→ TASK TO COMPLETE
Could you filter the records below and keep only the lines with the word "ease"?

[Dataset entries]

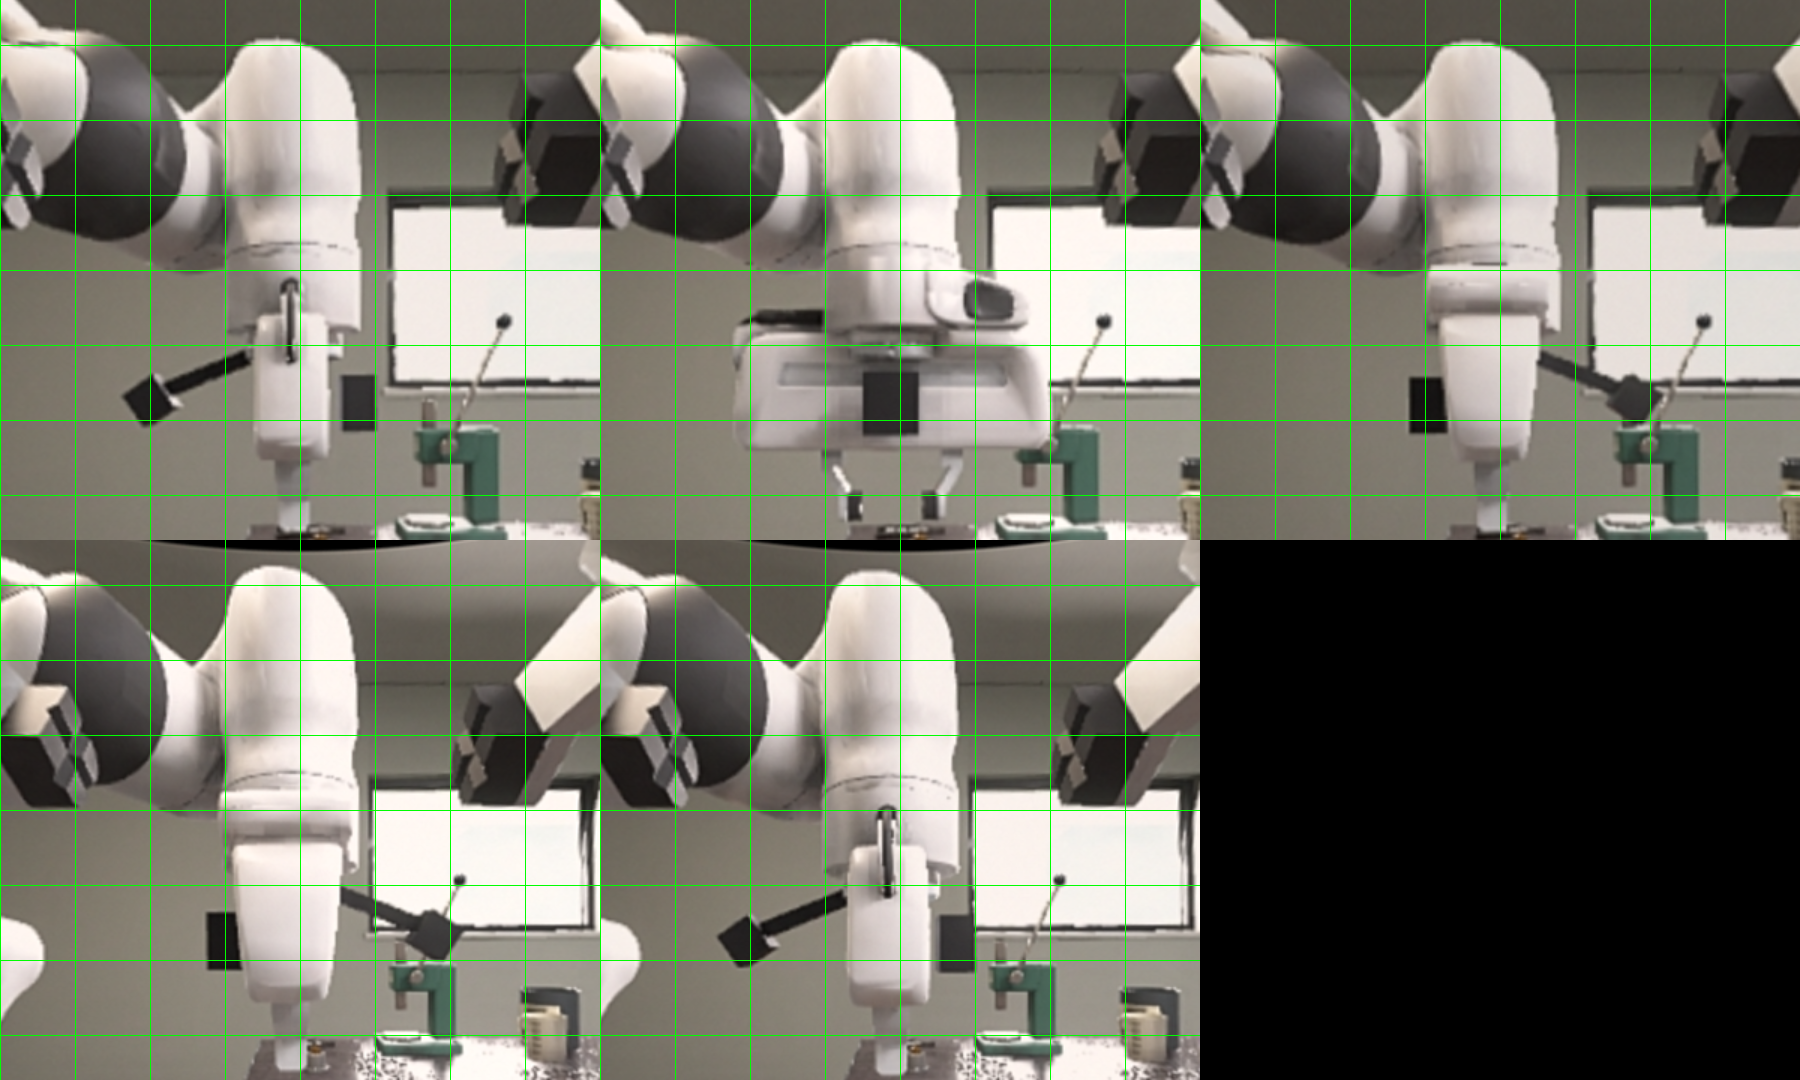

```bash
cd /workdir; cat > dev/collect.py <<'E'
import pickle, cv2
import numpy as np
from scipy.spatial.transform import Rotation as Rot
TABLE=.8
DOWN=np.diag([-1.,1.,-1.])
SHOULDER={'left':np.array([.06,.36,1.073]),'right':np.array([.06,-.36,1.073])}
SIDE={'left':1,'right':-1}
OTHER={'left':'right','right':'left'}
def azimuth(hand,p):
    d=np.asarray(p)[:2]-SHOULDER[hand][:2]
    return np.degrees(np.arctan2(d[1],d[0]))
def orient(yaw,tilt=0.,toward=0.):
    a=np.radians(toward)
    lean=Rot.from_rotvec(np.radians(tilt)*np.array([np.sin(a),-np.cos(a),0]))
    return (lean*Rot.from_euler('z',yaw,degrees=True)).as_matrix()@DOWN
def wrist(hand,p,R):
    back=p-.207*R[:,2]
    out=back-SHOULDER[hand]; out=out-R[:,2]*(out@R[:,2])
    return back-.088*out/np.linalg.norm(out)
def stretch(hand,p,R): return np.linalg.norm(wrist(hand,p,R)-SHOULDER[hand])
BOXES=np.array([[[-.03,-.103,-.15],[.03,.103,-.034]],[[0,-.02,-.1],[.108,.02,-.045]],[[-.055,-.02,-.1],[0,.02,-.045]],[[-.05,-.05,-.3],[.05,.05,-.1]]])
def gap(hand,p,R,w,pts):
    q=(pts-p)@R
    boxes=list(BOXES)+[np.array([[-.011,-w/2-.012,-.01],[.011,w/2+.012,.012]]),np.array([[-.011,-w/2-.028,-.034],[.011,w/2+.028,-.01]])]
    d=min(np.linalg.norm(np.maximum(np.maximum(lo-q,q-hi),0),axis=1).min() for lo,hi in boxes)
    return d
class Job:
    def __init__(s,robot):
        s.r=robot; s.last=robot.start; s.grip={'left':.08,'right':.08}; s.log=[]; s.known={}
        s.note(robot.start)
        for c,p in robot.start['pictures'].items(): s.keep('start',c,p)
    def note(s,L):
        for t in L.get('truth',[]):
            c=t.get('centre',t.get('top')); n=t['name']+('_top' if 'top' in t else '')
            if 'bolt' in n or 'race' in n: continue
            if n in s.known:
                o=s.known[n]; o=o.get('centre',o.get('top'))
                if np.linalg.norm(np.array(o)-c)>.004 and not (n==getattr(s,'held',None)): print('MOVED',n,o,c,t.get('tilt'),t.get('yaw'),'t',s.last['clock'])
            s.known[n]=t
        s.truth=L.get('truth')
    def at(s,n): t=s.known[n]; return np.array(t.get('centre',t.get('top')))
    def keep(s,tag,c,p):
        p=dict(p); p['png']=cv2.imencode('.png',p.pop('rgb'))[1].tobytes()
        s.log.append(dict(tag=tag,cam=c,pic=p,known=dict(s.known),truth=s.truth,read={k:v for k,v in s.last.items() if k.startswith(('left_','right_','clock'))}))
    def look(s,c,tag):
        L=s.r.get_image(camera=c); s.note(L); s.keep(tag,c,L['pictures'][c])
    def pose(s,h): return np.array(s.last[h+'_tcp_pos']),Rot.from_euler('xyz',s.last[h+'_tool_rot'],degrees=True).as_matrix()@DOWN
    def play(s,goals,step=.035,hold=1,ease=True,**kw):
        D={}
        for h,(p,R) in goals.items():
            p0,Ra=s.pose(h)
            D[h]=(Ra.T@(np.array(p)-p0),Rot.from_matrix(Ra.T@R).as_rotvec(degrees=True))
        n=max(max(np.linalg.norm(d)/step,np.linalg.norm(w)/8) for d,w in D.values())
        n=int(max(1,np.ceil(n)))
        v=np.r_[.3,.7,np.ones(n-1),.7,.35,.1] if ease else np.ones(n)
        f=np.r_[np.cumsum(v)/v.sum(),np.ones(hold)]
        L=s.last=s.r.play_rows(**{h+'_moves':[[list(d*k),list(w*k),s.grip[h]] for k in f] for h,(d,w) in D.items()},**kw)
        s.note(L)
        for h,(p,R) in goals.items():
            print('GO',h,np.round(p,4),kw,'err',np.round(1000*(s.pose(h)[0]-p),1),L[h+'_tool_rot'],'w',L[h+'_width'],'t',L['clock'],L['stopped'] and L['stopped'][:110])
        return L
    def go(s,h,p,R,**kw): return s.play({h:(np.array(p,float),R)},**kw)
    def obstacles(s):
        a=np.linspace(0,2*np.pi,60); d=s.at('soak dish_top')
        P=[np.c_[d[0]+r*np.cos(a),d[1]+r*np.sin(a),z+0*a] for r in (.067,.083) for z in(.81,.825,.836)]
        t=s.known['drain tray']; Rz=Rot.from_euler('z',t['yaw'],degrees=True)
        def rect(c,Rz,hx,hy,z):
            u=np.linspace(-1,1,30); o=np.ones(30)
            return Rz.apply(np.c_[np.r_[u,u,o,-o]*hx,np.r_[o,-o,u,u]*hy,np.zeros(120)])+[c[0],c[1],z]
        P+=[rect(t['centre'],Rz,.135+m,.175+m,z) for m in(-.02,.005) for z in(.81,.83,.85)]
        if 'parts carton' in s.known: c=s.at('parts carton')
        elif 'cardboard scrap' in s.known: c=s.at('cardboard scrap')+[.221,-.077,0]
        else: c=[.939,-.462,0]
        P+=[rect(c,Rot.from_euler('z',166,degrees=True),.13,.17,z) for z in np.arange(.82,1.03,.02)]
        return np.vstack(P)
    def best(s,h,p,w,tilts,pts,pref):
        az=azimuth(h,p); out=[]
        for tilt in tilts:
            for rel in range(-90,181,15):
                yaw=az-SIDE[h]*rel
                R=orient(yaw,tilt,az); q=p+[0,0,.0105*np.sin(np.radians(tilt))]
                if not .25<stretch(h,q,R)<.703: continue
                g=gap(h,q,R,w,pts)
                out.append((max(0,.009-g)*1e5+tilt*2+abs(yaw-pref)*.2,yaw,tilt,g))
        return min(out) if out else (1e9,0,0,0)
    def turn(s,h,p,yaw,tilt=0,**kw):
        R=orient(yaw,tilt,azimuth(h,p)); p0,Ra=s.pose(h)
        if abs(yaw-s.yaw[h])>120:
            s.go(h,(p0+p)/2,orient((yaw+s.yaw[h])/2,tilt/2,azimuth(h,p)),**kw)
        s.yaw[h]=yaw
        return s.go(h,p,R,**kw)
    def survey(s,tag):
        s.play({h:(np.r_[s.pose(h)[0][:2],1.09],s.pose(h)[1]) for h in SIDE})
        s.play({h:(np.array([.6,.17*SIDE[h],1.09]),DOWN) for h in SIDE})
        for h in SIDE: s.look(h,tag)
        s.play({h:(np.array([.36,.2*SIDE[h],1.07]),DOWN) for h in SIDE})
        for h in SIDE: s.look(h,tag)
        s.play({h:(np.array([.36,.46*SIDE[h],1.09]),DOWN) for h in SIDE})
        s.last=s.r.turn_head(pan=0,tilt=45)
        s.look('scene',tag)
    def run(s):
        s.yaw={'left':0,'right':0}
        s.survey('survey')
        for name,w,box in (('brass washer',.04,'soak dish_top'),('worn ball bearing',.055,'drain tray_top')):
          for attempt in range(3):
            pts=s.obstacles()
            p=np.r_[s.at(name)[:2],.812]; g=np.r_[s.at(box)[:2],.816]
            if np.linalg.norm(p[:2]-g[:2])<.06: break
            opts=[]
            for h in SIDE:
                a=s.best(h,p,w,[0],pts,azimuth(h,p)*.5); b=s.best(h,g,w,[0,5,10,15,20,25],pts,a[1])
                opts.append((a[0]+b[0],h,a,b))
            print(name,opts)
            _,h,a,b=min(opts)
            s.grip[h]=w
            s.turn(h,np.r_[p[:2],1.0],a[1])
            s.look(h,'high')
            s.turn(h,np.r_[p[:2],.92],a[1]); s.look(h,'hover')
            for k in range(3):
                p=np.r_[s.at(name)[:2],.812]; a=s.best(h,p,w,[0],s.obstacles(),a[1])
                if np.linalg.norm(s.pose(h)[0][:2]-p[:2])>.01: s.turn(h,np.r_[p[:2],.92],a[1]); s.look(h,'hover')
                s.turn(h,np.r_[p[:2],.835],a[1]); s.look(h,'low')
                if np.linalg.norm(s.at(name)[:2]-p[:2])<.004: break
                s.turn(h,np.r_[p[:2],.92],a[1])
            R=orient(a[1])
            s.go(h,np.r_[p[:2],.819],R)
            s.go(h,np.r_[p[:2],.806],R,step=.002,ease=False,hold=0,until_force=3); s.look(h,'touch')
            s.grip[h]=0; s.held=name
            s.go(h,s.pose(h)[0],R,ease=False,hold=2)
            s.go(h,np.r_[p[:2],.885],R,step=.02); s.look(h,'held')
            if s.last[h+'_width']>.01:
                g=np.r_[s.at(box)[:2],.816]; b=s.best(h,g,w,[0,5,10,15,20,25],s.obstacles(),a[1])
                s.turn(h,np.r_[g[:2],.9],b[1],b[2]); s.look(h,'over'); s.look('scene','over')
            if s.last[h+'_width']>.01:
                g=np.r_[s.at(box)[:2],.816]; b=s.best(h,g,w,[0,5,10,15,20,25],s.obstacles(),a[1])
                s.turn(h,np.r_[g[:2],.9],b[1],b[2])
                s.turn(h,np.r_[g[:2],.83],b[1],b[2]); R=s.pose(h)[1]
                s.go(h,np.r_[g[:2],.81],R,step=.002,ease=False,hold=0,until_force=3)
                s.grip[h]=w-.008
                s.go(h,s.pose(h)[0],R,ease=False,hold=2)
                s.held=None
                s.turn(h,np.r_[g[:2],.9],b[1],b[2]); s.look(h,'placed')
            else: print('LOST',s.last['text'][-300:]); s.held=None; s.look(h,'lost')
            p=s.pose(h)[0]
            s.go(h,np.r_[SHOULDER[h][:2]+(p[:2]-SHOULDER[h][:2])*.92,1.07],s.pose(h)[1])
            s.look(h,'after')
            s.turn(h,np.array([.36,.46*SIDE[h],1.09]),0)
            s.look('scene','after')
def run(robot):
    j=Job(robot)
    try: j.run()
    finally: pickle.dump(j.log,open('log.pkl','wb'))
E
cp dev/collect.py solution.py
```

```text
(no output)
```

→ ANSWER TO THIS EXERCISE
    def play(s,goals,step=.035,hold=1,ease=True,**kw):
        v=np.r_[.3,.7,np.ones(n-1),.7,.35,.1] if ease else np.ones(n)
            s.go(h,np.r_[p[:2],.806],R,step=.002,ease=False,hold=0,until_force=3); s.look(h,'touch')
            s.go(h,s.pose(h)[0],R,ease=False,hold=2)
                s.go(h,np.r_[g[:2],.81],R,step=.002,ease=False,hold=0,until_force=3)
                s.go(h,s.pose(h)[0],R,ease=False,hold=2)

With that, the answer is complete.